Lalu, ketika dalam satu komunitas hanya ada sejumlah kecil populasi yang telah diimunisasi, mereka yang tidak diimunisasi menjadi terinfeksi, sementara mereka yang diimunisasi tidak. Hanya seperempat dari orang-orang yang tidak diimunisasi (sehat) yang terinfeksi.
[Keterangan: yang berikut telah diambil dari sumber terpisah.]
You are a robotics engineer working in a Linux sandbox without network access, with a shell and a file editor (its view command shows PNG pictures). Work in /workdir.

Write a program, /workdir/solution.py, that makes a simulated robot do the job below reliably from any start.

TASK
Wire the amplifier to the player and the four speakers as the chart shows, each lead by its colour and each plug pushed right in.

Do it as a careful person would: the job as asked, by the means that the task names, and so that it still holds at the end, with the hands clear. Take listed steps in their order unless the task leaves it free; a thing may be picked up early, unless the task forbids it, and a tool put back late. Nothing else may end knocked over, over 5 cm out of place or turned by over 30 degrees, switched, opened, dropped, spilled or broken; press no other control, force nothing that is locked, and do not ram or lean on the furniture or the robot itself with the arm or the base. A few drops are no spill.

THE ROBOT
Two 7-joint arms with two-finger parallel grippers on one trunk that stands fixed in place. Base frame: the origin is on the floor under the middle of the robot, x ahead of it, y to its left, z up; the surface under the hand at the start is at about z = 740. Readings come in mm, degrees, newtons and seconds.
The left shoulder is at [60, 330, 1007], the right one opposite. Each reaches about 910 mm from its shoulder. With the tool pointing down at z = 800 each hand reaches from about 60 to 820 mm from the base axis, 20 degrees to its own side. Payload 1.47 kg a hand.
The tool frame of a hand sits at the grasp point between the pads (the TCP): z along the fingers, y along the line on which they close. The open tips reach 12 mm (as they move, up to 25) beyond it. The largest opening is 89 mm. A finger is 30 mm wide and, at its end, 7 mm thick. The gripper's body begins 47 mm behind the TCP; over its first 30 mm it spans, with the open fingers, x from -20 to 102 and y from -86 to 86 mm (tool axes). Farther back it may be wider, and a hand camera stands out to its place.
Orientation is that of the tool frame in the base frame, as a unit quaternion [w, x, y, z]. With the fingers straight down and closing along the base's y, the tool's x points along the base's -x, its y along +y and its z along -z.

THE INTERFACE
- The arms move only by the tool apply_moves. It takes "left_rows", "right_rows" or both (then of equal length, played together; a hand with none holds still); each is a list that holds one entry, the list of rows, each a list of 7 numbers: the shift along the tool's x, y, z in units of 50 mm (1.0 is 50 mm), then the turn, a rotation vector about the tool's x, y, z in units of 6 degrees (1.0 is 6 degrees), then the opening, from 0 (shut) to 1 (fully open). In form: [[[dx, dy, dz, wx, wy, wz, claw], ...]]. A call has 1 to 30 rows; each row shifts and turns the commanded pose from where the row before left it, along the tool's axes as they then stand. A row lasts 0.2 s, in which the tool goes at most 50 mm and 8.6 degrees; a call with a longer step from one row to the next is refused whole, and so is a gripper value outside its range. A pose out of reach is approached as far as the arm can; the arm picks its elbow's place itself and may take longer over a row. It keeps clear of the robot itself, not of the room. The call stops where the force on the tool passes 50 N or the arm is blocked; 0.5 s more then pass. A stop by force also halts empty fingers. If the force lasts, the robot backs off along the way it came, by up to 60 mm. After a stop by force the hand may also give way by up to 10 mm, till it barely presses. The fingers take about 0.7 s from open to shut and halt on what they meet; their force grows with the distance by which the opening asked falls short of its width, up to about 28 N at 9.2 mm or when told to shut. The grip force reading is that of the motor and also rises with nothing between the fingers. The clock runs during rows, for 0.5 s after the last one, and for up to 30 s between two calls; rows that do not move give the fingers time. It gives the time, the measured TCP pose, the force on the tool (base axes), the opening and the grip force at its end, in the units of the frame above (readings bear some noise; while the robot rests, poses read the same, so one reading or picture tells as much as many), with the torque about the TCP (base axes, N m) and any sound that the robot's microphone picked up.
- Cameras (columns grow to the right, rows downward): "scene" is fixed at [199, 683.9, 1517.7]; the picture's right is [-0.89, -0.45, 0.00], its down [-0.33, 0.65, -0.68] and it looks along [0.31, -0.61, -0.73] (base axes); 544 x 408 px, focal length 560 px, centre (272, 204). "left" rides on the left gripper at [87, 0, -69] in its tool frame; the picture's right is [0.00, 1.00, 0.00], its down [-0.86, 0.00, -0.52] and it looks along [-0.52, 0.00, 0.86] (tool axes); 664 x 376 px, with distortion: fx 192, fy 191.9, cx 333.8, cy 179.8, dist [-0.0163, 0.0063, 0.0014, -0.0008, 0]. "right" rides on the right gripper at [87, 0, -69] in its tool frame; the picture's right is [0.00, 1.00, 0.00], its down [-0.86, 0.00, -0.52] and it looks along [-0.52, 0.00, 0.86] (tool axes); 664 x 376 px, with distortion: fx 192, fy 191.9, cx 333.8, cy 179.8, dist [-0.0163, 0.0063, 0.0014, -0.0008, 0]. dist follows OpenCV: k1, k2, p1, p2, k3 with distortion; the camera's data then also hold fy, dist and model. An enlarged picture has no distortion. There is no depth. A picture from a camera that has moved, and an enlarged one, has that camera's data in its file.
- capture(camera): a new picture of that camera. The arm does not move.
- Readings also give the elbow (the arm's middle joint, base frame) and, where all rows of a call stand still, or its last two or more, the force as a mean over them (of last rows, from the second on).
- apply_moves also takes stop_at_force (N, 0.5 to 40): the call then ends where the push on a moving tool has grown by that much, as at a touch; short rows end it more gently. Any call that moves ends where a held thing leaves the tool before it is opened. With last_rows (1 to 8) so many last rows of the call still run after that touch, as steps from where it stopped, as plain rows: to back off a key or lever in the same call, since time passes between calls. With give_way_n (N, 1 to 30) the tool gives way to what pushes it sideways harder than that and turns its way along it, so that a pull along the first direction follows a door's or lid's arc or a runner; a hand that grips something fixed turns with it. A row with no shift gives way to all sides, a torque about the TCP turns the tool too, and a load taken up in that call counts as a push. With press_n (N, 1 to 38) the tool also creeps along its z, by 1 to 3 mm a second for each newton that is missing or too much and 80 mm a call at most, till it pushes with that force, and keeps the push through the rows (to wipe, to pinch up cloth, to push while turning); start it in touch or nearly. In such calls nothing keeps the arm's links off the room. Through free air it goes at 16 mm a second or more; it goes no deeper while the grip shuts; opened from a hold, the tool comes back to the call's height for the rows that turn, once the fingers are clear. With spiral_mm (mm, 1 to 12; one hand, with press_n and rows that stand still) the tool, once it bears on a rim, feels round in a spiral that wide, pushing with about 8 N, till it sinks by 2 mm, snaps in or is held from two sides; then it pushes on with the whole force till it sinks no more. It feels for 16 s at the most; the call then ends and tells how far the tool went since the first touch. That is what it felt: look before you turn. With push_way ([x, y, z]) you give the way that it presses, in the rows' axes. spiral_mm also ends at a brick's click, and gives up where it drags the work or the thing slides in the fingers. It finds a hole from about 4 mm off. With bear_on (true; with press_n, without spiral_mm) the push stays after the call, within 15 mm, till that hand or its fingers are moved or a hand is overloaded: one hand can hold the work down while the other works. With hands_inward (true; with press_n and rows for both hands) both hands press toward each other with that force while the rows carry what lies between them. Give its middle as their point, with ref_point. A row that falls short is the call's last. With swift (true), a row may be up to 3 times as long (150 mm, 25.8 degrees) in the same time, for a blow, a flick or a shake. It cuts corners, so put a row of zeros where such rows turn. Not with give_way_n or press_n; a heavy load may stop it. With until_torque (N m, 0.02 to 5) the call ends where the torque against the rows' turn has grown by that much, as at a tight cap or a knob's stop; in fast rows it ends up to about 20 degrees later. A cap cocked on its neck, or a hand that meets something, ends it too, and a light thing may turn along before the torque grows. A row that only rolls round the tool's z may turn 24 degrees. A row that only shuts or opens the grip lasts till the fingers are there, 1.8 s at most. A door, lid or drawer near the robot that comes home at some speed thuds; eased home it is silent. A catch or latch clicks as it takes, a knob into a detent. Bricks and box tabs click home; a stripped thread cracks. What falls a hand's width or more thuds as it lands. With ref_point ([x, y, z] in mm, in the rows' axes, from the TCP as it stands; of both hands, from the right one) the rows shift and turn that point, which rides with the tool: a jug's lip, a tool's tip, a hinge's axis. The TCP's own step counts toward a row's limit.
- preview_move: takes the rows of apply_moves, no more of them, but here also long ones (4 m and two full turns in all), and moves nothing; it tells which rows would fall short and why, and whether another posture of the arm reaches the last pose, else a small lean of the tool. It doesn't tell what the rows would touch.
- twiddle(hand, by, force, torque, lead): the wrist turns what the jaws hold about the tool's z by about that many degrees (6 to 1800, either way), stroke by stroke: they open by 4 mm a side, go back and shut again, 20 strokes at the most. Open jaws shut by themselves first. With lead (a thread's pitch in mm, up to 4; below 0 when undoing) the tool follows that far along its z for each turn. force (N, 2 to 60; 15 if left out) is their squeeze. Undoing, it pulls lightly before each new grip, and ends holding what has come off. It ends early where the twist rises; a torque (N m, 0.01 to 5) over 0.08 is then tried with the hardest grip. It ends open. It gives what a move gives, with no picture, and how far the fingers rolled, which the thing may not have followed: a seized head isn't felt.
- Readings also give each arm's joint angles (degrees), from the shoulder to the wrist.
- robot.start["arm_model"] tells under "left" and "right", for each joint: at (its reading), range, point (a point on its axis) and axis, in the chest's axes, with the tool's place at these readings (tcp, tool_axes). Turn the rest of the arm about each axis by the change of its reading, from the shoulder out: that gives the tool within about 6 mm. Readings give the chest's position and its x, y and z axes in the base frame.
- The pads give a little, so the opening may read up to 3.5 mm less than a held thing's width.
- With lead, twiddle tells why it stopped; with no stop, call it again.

Namun, ketika sebagian besar penduduk telah diimunisasi, penyakit dapat dicegah menyebar secara signifikan, termasuk kepada orang-orang yang tidak diimunisasi. Mereka akan menyumbang 5 persen kekebalan untuk populasi imunosupresif (mengonsumsi obat yang menekan imun) dan tak boleh divaksin, seperti individu dengan HIV/AIDS atau lupus.
“Berbaik hatilah kepada populasi ini, mereka jadi dapat sumbangan kekebalan dari sekitar meski tidak divaksin,” tutup Neni.
Percakapan kami akhirnya ditutup dengan kalimat pengingat dari anggota Akademi Ilmuwan Muda Indonesia (ALMI) ini untuk melakukan pengecekan status vaksinasi di masa lalu. "Bisa ke Rumah sakit tipe A, atau ke Bio Farma."